At issue is whether a person entering an Alford plea to one of the enumerated offenses under section 589.400.1(2) is subject to the provisions of sections 589.400 to 589.425.2 The cardinal rule of statutory construction is that the legislature’s intent in enacting the statute must be determined and the statute as a whole should be viewed when construing any part of it. J.S. v. Beaird, 28 S.W.3d 875, 876 (Mo. banc 2000). Words are to be given their plain and ordinary meaning whenever possible. Id. If the words of a statute are capable of more than one meaning, the court gives the words a reasonable reading rather than an absurd or strained reading. Id. “The obvious legislative intent for enacting sec. 589.400 was to protect children from violence at the hands of sex offenders.” Id.

Haffner admits that an Alford plea is a guilty plea.3 But he contends that although it was a guilty plea, he did not plead guilty “to committing the offense” of child abuse as provided in section 589.400 and therefore he is not subject to the statute’s registration requirements.

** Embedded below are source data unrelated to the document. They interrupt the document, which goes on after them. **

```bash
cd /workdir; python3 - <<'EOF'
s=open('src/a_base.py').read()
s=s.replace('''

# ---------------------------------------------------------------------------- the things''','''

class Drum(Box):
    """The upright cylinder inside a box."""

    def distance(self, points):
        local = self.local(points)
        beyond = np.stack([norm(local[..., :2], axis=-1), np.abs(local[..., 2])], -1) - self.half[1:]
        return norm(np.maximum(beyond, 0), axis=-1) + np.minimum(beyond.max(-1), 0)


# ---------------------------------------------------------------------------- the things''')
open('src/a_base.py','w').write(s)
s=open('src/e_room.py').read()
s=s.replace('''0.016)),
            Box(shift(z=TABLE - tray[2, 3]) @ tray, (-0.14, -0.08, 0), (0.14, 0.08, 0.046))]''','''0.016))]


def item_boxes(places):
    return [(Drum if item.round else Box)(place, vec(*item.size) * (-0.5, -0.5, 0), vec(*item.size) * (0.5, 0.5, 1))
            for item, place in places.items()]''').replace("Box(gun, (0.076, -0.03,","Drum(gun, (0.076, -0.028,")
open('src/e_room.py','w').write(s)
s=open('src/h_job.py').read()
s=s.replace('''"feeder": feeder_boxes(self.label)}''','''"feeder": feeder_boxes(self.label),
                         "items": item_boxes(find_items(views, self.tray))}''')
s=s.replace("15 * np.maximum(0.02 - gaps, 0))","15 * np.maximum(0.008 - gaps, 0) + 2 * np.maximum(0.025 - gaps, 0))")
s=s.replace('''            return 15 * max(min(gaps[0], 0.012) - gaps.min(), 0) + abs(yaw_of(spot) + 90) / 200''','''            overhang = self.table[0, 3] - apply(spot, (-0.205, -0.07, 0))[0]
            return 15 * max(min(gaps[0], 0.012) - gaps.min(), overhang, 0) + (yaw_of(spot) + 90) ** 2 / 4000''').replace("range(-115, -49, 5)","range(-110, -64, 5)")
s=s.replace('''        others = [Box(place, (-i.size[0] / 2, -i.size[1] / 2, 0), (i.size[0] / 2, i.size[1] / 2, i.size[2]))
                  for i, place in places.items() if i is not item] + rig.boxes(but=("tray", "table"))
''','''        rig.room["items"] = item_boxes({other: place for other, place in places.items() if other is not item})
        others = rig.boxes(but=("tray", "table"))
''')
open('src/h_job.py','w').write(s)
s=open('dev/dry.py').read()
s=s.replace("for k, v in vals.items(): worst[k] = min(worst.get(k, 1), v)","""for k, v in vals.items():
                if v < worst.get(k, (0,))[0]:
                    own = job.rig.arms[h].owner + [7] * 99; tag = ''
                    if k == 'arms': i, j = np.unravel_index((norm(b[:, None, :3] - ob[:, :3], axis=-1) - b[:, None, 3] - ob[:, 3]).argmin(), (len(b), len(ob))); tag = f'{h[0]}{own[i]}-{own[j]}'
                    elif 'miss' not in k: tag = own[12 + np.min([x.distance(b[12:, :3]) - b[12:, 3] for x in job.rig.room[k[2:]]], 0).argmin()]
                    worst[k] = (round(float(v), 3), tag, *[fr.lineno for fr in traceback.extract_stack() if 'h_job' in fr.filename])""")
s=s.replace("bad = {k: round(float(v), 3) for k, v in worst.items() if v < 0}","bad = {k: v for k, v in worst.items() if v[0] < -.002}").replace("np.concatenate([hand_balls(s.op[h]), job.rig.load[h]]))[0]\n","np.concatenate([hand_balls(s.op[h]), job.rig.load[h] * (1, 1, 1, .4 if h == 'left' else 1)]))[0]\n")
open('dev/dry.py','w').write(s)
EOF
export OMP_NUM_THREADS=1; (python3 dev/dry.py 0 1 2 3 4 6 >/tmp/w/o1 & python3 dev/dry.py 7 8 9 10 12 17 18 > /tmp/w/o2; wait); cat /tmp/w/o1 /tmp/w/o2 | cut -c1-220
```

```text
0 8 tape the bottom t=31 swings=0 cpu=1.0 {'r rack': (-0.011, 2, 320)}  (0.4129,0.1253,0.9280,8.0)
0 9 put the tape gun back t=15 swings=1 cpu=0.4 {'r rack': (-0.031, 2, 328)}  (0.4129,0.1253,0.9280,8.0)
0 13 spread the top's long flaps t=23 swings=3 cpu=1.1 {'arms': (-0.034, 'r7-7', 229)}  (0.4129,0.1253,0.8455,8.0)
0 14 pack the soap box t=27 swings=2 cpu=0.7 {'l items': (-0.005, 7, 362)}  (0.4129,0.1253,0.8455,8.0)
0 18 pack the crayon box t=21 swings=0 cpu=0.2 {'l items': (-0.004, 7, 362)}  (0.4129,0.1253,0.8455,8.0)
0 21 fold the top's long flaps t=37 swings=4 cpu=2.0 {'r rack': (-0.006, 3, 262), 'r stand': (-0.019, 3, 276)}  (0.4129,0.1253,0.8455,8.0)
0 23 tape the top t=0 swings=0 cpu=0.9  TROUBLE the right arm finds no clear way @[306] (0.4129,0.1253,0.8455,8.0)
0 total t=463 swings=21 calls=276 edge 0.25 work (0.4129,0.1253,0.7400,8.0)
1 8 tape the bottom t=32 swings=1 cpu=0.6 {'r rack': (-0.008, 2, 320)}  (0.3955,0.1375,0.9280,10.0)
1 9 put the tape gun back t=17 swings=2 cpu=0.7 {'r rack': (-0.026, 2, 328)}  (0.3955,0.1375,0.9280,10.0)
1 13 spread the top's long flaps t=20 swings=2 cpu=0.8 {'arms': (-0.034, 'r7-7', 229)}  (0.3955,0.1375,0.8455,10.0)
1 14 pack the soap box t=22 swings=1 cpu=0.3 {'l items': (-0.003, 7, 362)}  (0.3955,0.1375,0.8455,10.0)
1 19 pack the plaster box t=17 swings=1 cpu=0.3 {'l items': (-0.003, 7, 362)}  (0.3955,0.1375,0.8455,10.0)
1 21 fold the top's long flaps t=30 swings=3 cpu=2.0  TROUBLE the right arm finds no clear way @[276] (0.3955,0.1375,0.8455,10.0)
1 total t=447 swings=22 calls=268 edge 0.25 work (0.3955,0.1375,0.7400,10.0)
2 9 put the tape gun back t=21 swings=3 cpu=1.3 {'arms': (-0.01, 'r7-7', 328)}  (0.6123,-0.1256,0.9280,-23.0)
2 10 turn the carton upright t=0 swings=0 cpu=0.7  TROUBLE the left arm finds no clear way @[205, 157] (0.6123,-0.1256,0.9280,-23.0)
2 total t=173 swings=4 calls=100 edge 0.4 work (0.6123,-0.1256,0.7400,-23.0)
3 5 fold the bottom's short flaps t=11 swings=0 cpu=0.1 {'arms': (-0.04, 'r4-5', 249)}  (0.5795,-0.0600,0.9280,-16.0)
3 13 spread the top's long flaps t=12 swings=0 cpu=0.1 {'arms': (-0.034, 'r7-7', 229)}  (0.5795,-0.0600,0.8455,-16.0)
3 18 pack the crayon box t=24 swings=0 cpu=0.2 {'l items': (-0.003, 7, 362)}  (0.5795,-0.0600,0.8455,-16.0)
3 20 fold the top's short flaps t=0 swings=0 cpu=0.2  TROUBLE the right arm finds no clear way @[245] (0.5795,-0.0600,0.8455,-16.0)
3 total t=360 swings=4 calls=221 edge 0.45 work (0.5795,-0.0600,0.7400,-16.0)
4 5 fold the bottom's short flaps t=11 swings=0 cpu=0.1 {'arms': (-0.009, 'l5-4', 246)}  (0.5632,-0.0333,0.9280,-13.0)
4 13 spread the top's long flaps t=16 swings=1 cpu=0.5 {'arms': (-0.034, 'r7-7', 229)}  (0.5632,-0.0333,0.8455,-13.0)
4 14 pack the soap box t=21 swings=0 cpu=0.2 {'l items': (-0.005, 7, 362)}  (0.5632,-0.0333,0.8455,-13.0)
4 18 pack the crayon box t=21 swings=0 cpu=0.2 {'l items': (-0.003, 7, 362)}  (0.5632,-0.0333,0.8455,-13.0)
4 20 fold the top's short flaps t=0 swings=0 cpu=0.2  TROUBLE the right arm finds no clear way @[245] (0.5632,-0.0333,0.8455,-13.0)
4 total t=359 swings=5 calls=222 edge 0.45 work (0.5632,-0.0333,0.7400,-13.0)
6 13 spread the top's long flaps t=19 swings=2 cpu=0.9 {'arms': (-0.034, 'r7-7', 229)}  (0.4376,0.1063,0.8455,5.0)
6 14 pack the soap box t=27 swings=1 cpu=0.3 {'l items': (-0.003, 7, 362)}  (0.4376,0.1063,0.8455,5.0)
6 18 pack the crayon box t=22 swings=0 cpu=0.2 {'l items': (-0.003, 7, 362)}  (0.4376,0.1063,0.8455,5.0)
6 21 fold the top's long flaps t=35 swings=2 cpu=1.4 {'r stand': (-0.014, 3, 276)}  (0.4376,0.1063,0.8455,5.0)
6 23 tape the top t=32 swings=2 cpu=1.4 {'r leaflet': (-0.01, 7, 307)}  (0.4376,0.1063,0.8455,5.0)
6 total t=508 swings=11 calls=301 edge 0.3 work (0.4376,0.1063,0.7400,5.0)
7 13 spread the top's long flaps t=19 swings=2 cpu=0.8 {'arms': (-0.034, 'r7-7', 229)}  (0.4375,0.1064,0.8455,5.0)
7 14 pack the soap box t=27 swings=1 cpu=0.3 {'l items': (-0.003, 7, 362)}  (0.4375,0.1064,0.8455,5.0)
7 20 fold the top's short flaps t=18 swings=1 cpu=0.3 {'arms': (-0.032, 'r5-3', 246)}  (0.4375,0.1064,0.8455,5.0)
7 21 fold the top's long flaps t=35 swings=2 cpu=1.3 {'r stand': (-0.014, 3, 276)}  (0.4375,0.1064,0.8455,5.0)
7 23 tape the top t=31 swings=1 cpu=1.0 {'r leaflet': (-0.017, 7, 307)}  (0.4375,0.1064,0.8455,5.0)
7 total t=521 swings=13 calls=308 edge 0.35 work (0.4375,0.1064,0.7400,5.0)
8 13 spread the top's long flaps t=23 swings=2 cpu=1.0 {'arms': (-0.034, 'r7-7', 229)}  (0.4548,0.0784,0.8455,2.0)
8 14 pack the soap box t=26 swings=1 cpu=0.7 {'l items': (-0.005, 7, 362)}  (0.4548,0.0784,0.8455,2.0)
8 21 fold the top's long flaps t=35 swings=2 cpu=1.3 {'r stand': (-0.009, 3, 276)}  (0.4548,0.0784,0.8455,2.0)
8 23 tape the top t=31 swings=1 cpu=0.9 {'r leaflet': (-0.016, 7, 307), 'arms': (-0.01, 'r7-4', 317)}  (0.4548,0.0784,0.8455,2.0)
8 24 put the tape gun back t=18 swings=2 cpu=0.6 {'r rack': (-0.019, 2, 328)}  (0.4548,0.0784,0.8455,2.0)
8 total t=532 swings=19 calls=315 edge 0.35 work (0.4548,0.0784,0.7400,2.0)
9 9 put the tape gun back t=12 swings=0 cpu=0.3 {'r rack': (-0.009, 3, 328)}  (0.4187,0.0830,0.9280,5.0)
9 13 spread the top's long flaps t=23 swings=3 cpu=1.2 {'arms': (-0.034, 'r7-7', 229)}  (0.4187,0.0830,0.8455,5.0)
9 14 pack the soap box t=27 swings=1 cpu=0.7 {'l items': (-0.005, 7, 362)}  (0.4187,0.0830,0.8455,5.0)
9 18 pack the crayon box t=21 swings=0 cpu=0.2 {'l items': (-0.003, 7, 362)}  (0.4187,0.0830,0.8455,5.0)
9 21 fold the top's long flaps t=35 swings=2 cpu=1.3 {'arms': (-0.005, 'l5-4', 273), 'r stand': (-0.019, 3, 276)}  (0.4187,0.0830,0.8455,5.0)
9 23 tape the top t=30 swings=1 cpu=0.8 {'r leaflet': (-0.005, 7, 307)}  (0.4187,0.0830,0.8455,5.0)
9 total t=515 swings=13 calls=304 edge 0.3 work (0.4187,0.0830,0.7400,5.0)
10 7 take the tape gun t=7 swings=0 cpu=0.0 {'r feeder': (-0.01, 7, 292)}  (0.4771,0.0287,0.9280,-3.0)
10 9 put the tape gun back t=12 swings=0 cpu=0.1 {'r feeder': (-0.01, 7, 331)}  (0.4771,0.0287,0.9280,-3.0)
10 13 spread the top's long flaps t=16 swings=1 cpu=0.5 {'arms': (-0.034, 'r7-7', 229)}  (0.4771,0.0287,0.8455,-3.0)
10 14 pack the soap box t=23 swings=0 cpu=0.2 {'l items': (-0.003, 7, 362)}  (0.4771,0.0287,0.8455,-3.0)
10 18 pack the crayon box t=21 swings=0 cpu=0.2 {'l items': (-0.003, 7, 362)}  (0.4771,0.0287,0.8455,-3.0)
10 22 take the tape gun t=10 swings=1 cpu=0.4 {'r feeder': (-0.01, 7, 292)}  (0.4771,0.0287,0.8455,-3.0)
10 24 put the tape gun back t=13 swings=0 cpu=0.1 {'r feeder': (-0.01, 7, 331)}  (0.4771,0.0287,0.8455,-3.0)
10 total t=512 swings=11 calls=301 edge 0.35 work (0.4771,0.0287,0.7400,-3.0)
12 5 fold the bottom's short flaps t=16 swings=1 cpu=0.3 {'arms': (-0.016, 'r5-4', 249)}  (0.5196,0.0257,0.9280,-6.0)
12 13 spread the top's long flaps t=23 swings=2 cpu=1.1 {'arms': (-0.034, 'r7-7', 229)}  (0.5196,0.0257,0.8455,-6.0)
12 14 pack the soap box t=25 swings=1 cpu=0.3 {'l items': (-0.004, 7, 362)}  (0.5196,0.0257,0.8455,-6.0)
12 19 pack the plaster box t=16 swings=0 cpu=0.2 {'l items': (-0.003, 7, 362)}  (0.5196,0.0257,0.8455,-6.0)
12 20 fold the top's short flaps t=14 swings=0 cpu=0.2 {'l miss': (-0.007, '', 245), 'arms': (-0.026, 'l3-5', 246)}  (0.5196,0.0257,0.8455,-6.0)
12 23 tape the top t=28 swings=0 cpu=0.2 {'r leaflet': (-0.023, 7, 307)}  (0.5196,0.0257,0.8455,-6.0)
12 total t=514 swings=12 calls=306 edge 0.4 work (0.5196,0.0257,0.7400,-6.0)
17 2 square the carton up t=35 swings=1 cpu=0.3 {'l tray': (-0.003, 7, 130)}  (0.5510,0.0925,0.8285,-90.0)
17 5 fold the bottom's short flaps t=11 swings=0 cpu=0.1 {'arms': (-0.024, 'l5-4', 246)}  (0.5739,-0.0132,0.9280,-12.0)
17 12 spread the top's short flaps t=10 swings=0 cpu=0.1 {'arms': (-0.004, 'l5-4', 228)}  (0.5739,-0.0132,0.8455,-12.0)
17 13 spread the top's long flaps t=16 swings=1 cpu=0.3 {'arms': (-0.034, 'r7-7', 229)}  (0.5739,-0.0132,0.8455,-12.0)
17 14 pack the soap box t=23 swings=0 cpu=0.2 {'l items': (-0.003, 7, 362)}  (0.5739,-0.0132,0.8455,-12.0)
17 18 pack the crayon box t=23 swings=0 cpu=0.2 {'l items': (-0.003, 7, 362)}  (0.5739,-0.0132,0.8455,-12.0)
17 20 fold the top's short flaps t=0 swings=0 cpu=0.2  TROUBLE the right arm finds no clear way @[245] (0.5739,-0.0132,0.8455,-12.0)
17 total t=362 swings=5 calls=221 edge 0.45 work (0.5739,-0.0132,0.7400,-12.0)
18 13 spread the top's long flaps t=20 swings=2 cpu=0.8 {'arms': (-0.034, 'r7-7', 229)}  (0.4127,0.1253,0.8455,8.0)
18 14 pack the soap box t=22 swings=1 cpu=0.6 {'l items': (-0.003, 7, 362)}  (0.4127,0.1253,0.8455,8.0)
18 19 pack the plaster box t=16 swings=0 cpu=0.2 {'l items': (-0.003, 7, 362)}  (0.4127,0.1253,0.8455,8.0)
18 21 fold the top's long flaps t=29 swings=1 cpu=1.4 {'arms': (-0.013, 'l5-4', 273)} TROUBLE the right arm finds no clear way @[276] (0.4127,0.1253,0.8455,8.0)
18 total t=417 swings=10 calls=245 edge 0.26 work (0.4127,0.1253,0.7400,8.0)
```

Haff-ner emphasizes that he never admitted committing or attempting to commit the offense of abuse of a child. Haffner is effectively arguing that he pleaded guilty to the offense of abuse of a child, but not *48to committing the offense of abuse of a child. But Haffner fails to state what he was pleading guilty to if not committing the offense of abuse of a child. By entering his plea, Haffner was subject to the criminal penalty for abuse of a child. For purposes of section 589.400, we fail to find a meaningful difference between pleading guilty to an offense and pleading guilty to committing an offense. A plea of guilty is a plea of guilty. Haffher’s Alford plea to abuse of a child made him subject to the provisions of sections 589.400 to 589.425. Haffner’s point is denied.

The judgment is affirmed.

KATHIANNE KNAUP CRANE, J., and ROBERT G. DOWD, JR., J., concur.

. The prosecuting attorney of St. Charles County was originally named as defendant. The sheriff of St. Charles County was later substituted as defendant.

. The judgment entered on Haffner’s plea is not part of the record on appeal. Review of the plea transcript indicates that Haffner pleaded guilty to violating section 568.060.1(b) RSMo.1978. Accordingly, review is for whether sections 589.400 to 589.425 apply to Haffner based on section 589.400.1(2).

. In Alford, the defendant entered a guilty plea but denied committing the crime. Alford, 400 U.S. at 32, 91 S.Ct. at 164-65. The U.S. Supreme Court held that although most guilty pleas consist of both a waiver of trial and an express admission of guilt, the latter element is not a constitutional requisite to the imposition of criminal penalty. Id. In addition, a judgment on a guilty plea may not be entered unless the trial court determines that there is a factual basis for the guilty plea. State v. Hunter, 840 S.W.2d 850, 864 (Mo. banc 1992); see also Rule 24.02(e).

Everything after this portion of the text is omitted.